Steve MacDonald, director of L.A.’s Business Team, a section of the mayor’s office devoted to L.A. business retention and attraction, acknowledged that letting business owners know what benefits are available to them has been a challenge over the years.

“I think in general the companies tend to be confused about the different programs out there, and that’s why we on the Business Team try to work with them on it,” MacDonald said.

In existing empowerment zones, businesses receive up to $3,000 a year in federal tax credits for each employee who lives and works within the zone. The credits apply to existing employees as well as new hires, so many companies received tax breaks as soon as the zone was put in place.
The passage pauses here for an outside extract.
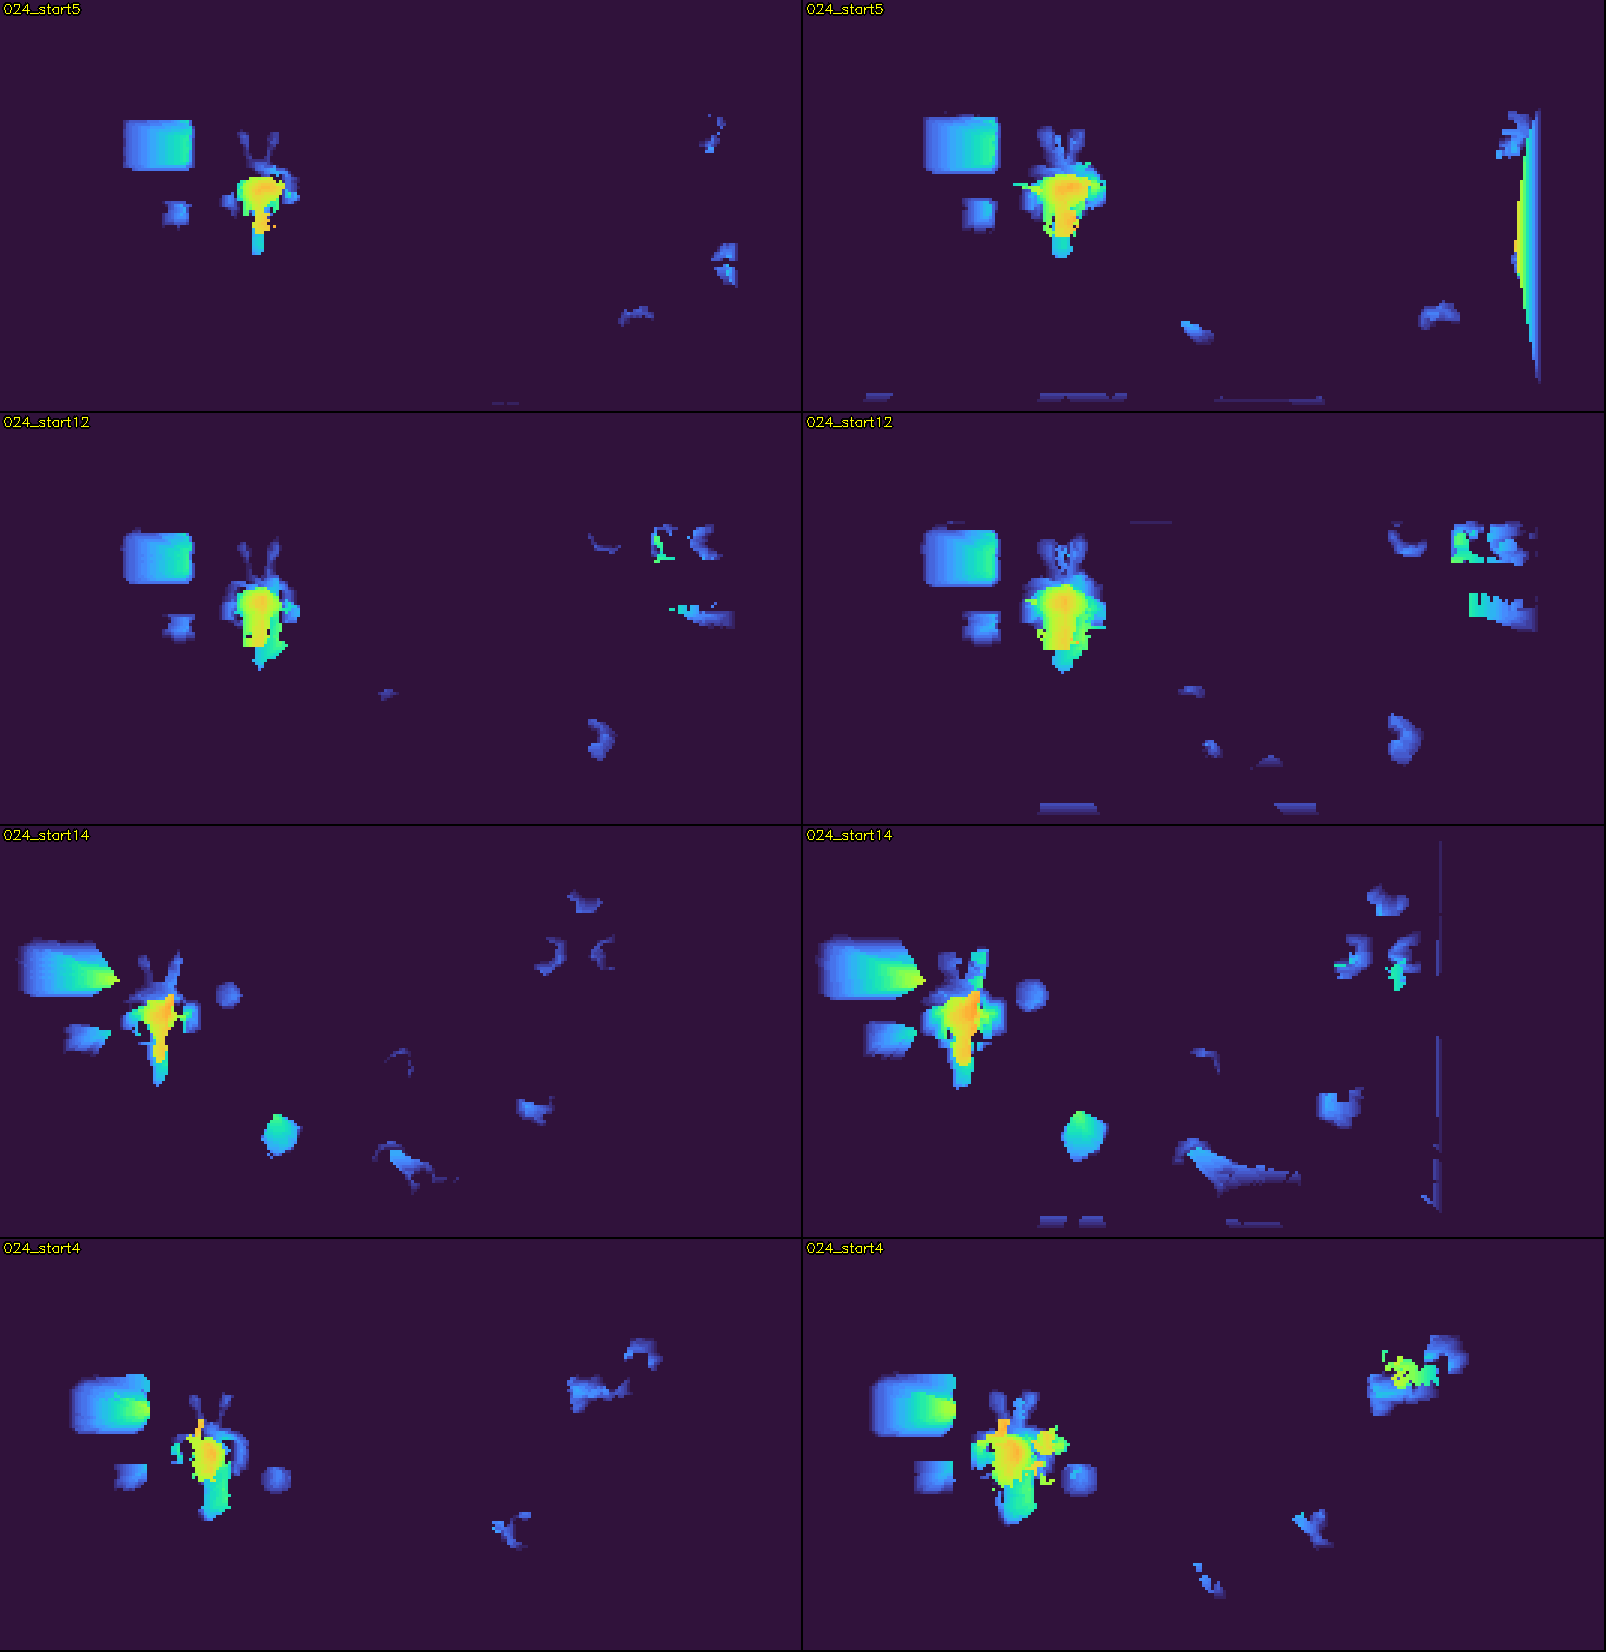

The credit as with the worker tax credit in the state zones is given to encourage companies within the empowerment zones to employ workers living in the region’s most impoverished communities.

In addition, businesses are able to write off the purchase of new equipment up to a value of $37,500 a year in the first year the equipment was bought, rather than over the normal five-year period.

Also in existing empowerment zones, tax-exempt bonds were available for manufacturers and commercial developers up to $3 million a project, and up to $20 million per business. The bonds have been used scantily in other zones because of complex employment requirements, but those problems are expected to be ironed out by the time L.A. gets its empowerment zone.

In 1994, federal officials stunned local officials by turning down the city of L.A.’s application for one of six original empowerment zones, which brought business tax credits, federal grants and other incentives to other cities even though it was L.A.’s 1992 riots that were the inspiration for empowerment zones.

As a consolation prize, the city in 1995 was given a $450 million federal grant to form the Los Angeles Community Development Bank, which offers loans to businesses in impoverished parts of L.A.

City officials expect confirmation within the next six months that Los Angeles will be home to one of 20 new empowerment zones as part of the recently approved federal budget.

“The presumption is that it will be in Los Angeles,” said Jim Seeley, the city’s federal legislative representative.

The proposed 19.3-square-mile empowerment zone, the same zone that was proposed in 1994, encompasses much of East L.A., Pacoima, South L.A. and Watts.

Seeley said the hardest and most important part of receiving the designation will be promoting the zone to L.A. businesses.

“We’re going to have some work cut out for us to tell them they’re in the empowerment zone,” Seeley said. “It’s a real challenge.”

But, he added, the designation will be good for such business promoters as L.A.’s Business Team.

“This just adds another arrow in their quiver,” Seeley said.

Jack Kyser, chief economist with the Economic Development Corp. of L.A. County, said that the region’s existing zones that give businesses breaks in their taxes the state revitalization and enterprise zones have been useful, but underutilized because of insufficient marketing.

“So a good question is how we are going to approach the empowerment zone and how we are going to staff it, because these things become much more labor-intensive,” Kyser said. “But this could be a good opportunity for us.”

Larry Kosmont, president of Kosmont & Associates Inc., which produces an annual report on the cost of doing business in cities throughout the state, agreed that the problem in promoting zones in the past has been “the lack of clear explanation.”

But he added that the Business Team and others have done a better job in recent years of promoting them, and that each new tax-break program is a plus for the city.

“As long as someone is around there on the private and public side to walk these people through the process, I think they accrue to everyone’s benefit,” he said.